In her room, she spreads her notes across her bed and checks for anything she still needs to go over. She’s about to start on the Bolsheviks when the motion-activated floodlights outside her window snap on.

She squints at her drawn blinds and wishes Titania luck escorting every last cricket off this mortal plane, but then she hears it: a faint metallic scrape at her windowpane. The sound of someone removing the screen.

She doesn’t know how she knows, but she does.

She jumps out of bed and pulls the blinds up and there, kneeling outside her bedroom, nose inches from the glass, is Shara.

She’s lost her uniform top since this afternoon, down to only her skirt and a white cotton undershirt under the glare of the floodlights. For one wild and gorgeous second, Chloe thinks she’s here to do what she couldn’t in the library. She thinks Shara is finally going to climb into Chloe’s life and make this real.

Then she looks down at Shara’s hand and sees the pink card.

For a moment, they’re locked in a freeze-frame. Chloe imagines a movie camera spinning around them, from behind Shara’s shoulders to Shara’s stunned profile to the card’s sweet, flowery monogram, into Chloe’s bedroom under the whirr of the ceiling fan to the hot gasp she sucks in through her teeth, finishing on the blood that slams into Chloe’s cheeks as she exhales, “No.”

She throws the window open and leaps through it so fast, she doesn’t even touch the sill. One second, she’s in her room, and the next, her entire body is outside the house and her ass and head and all four limbs are flying at Shara like a rampaging lemur on National Geographic, snarling and tumbling into the grass, the screen cartwheeling off into the night as Shara screams and rolls.
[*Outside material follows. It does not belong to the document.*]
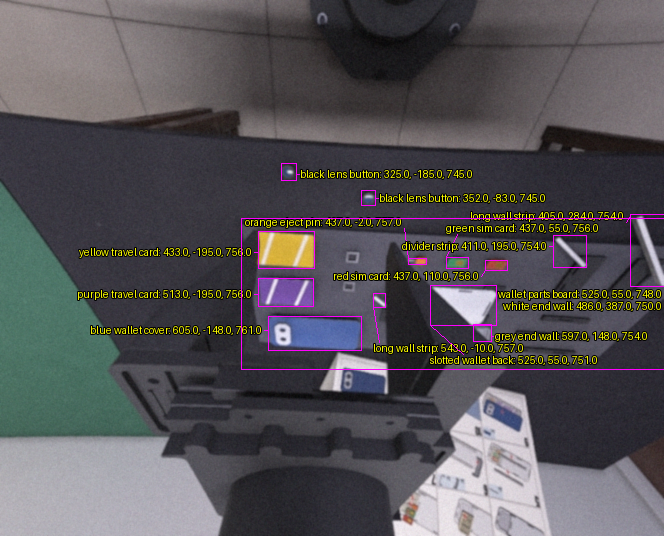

Both of them scream and roll, kicking and thrashing until they crash sideways into the giant air conditioning unit on the side of the house, which is absolutely roaring, because in Alabama it’s eighty-five degrees even at night—Chloe’s elbow connects with something that might be a nose—Shara’s fingernails are sharp—Shara throws her shoulder into Chloe’s chest, flipping her onto her back—

“Stop!” Shara shrieks.

“I’m not doing this again!” Chloe screeches. She rips up a handful of grass and flings it in Shara’s face, and while Shara’s sputtering and spitting, Chloe wrestles her way back on top.

“Just take it!” Shara growls, wrenching her arm out from between them and holding up the card, which is crumpled in her fist now.

“No!”

“Take it!”

“You can’t make mmmmf—!”

Shara, apparently short on options, crams the card into Chloe’s mouth.

Chloe recoils, choking it out onto the grass—the cardstock slices the corner of her mouth, which is perfect, really, what is Shara if not a papercut in the mouth corner of Chloe’s existence—and with a feral sort of yowl, she bites Shara’s finger.

“Ow!”

“What is wrong with you?” Chloe yells. She jams her thumb into the vulnerable inside of Shara’s thigh, and Shara relents for the duration of another “ow!,” long enough for Chloe to climb up onto her knees. With one hand, she pins the first wrist she can grab to Shara’s stomach, and then—also short on options—she straddles Shara around the waist to hold her down.

Shara stops moving.

“Are you running away again?” Chloe demands. She’s out of breath, her heart sledgehammering through her chest.

“I—” Shara starts. Above her head, her free hand falls limp on the lawn, palm open to the sky. “No, I—I wrote you a card.”

“Oh my God, why can’t you act like a normal human person?” Chloe says. “Why can’t you do one thing that’s not some fucking emotional manipulation gesture from fifteen million miles away? I’m not doing this with you anymore! All I have done for the past month is try to figure out who the hell you are, but I don’t even think you know!”

“Chloe—”

“Do you think love is just someone arranging their entire life around whatever you want?” she continues, ignoring Shara, whose face is as pink as her hair. “Do you have any idea what you even mean when you say you want me? No, you fucking don’t, because if you did, if it actually meant something to you, if it wasn’t about how much you get off on someone being obsessed with you, if you were actually willing to confront anything about yourself or sacrifice anything that actually matters to you, you wouldn’t be sticking notes on my window when I’m not looking! You would have kissed me when you had your chance in the library today!”